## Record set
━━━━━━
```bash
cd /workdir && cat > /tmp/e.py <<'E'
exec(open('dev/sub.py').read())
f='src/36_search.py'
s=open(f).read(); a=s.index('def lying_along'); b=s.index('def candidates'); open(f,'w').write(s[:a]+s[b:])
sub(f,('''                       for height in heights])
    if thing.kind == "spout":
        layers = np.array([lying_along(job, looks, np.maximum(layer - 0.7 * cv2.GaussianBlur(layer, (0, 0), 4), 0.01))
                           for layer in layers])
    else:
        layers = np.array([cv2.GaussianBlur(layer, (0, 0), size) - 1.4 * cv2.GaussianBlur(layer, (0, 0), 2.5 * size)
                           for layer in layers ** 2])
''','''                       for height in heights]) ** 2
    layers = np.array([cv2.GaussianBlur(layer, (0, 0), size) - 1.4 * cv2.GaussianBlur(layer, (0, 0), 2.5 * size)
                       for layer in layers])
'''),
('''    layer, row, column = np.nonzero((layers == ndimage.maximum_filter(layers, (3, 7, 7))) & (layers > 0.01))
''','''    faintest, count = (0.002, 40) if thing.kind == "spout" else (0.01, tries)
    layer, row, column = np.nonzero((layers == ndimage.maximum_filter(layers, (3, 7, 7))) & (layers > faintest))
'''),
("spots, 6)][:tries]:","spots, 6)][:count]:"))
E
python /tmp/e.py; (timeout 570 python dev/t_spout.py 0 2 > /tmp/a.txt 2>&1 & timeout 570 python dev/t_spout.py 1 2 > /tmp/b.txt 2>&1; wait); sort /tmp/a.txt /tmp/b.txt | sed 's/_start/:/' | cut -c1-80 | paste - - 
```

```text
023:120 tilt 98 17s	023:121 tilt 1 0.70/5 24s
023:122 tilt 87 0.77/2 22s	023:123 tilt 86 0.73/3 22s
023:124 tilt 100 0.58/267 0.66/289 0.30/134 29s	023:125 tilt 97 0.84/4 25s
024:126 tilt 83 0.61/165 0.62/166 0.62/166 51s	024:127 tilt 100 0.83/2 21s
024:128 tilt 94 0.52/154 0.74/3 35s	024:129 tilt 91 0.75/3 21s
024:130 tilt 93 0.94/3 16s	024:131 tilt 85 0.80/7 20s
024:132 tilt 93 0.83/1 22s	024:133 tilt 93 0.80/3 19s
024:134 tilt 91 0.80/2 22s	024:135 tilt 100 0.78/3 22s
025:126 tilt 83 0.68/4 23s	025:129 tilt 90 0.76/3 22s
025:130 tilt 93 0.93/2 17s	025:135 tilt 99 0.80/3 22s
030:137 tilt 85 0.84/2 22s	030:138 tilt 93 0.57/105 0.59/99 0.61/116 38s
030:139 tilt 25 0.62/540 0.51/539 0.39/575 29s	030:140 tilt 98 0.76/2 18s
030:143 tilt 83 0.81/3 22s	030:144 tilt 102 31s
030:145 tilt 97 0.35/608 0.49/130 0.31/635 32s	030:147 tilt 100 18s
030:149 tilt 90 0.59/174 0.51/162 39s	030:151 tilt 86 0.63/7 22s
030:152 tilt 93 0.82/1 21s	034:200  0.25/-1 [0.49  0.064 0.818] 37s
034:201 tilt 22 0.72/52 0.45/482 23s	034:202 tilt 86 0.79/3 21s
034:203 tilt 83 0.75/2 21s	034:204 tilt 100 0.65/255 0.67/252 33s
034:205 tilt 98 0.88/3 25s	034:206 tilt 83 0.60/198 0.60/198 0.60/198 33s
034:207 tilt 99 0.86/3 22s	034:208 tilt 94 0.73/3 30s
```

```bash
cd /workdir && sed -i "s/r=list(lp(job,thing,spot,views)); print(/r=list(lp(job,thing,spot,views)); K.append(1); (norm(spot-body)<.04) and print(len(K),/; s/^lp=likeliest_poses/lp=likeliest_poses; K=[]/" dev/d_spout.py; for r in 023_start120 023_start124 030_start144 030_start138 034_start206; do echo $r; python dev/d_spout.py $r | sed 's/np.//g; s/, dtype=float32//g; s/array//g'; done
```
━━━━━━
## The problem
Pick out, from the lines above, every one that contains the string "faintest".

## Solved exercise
''','''    faintest, count = (0.002, 40) if thing.kind == "spout" else (0.01, tries)
    layer, row, column = np.nonzero((layers == ndimage.maximum_filter(layers, (3, 7, 7))) & (layers > faintest))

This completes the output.